A Time to Talk, a Time to Bite One's Tongue Until it Bleeds
for those of you that know me, i have a tendency to speak my mind. to really get sarcastic and short and, dare i say, downright patronizing when someone crosses me or frustrates me or tries to assert some sort of intellectual superiority over me. this is a definite flaw in my personality, and while i could write pages and many blogs about the reasons and causes of my behavior, but the bottom line is that i know better, and that this sort of short, vengeful speech makes for a terrible witness. i have friends that have talked to me about it, and i've started trying to do better, and prayed that God would help me.
so, anyway, i'm taking a class this summer with a dead-head hippie who is working on his twelve steps, and he lacks real mental cohesion or even comprehensive verbal syntax from decades of dropping acid, smoking weed, and drinking himself into oblivion (his words, not mine). listening to him speak is an adventure in the linguistic arts. somehow, this guy has a real beef with me (honestly, he has it with anyone who disagrees with him. i made that mistake the first day of class, and now i'm a target).

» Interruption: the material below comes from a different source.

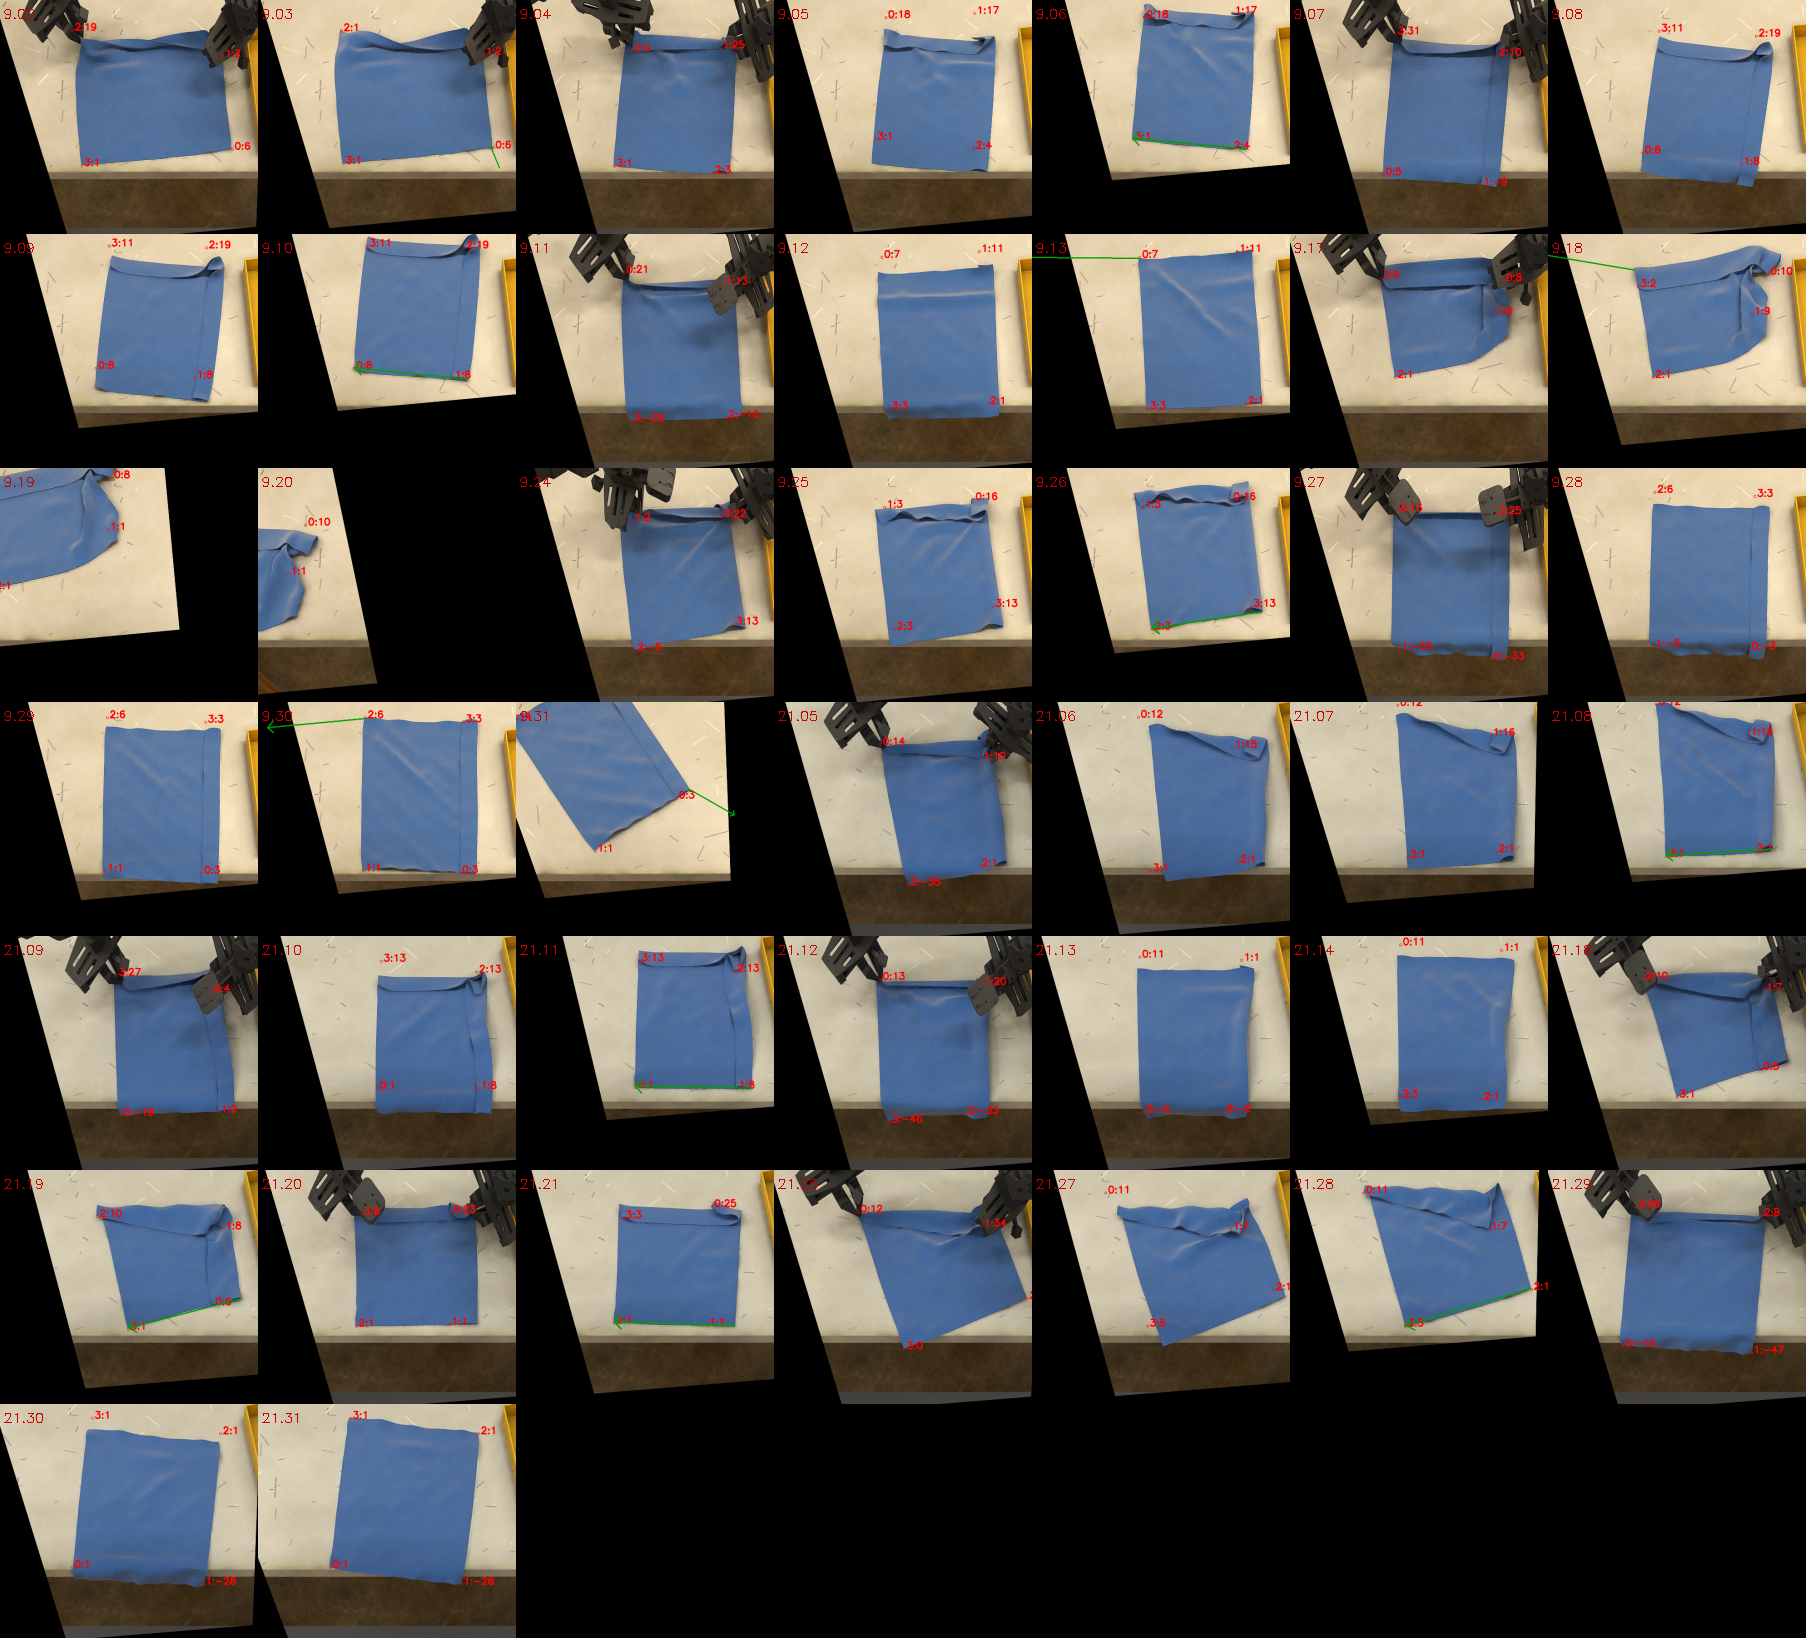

this morning, i specifically prayed that God would help me to control my tongue and not snap back at this guy, and that i'd be able to be a witness to others as i turned the other cheek and stayed calm. today, i was put to the test. this guy (his name is Shack), was talking about something, analyzing the social and prison system in indiana compared to some of the surrounding, more liberal states. indiana is not known to be forward thinking or progressive in really any arena, particularly in the realm of criminal justice. when i expressed this position, he went off on me in a bout of verbal diarrhea. i immediately hushed, and let him finish his tirade. the class ended, and Shack promptly fled the room. the rest of the guys in the class thanked me for being a good sport and not escalating the situation, because no one wanted to listen to him yell and scream.
it felt good to not be the blowhard. i might keep this up for a while.